Accéder au contenu principal

Le châtiment, "gong", le châtiment, ha ha ha !

Vous l'aurez remarqué, je suis moins loquace que d'habitude dans ce blog qui est pourtant censé être le réceptacle quotidien de mes humeurs, vaticinations et autres homélies déglinguées. Le fait est, j'ai mis un gros coup de turbo sur la rédaction d'Apocalypses, une brève histoire de la fin des temps, fracassant ouvrage à sortir d'ici la fin de l'année chez les Moutons Electriques, excellent éditeur au demeurant.
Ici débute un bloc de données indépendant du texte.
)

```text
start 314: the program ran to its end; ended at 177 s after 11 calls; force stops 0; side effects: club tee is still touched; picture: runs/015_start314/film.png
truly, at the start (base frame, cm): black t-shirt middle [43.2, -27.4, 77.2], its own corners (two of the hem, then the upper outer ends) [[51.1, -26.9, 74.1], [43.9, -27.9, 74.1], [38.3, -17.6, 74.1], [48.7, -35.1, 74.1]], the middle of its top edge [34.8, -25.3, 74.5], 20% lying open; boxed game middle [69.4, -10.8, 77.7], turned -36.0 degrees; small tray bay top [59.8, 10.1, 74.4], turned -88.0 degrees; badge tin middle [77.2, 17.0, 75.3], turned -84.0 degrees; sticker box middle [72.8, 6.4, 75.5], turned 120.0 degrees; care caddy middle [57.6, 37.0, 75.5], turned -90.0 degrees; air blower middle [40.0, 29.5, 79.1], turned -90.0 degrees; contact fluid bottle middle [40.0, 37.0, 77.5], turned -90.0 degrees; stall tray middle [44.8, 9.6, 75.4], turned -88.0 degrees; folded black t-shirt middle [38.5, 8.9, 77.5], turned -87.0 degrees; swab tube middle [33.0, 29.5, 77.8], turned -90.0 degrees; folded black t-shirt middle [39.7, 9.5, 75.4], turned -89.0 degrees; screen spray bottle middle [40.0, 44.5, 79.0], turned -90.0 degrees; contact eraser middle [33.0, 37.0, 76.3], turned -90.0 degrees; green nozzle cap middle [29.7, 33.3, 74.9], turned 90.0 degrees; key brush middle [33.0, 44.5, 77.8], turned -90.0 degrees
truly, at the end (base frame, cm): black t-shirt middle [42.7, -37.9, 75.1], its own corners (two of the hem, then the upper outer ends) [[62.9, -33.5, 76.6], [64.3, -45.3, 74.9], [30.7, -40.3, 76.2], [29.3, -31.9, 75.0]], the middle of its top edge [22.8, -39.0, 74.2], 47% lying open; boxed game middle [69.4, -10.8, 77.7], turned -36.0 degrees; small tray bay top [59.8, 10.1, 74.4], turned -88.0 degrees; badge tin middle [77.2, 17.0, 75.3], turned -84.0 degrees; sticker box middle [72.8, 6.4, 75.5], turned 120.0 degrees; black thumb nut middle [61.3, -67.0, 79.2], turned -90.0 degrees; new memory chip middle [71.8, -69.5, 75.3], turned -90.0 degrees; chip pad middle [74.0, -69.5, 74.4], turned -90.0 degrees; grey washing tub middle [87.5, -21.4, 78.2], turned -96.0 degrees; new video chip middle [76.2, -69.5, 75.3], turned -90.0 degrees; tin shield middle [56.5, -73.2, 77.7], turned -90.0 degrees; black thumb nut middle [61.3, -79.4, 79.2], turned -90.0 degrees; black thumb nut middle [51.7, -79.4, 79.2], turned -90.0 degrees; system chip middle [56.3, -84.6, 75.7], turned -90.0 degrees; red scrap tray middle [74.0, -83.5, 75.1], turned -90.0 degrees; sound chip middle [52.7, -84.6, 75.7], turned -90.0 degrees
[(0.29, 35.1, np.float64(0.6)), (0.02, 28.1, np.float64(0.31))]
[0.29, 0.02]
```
Du coup, autant que vous sachiez précisément pourquoi vous êtes privé de votre ration régulière de débilités nikolavitchesques...

Hop, un extrait :





Le Bug de l'An Mille

C'est une image d'Epinal : à l'approche de l'An Mille, le bon peuple d'Europe sentit venir sa fin. En effet, l'Apocalypse de Saint Jean évoquait un millénaire à l'issue duquel le Diable serait lâché, et où la Colère de Dieu s'abattrait une bonne fois sur les méchants. Les mille ans depuis l'Incarnation semblaient donc, en toute logique, marquer cette époque finale. La peur s'empara des cœurs et des esprits et, à l'approche de la fin de 999, les campagnes sont  en proie à la panique. Les gens vont se confesser en masse et regardent le ciel avec anxiété.

Bien entendu, cette jolie représentation n'a pas grand-chose à voir avec la réalité de l'époque. Au tournant du millénaire, l'Europe de l'Ouest est en proie à diverses crises, notamment démographiques, et les campagnes sont largement dépeuplées. L'Empire Carolingien n'est plus qu'un souvenir lointain, celui d'une trop brève résurgence de l'Âge d'Or de l'Empire Romain. Ces campagnes ne sont même pas complètement christianisées, et l'usage d'un calendrier assez savant pour gérer des durées dépassant le siècle n'est de toute façon pas à la portée de populations majoritairement illettrées. Les villages ont tendance à l'autarcie, les nouvelles et les idées circulent à peine. La panique de masse n'a nulle part où s'incarner.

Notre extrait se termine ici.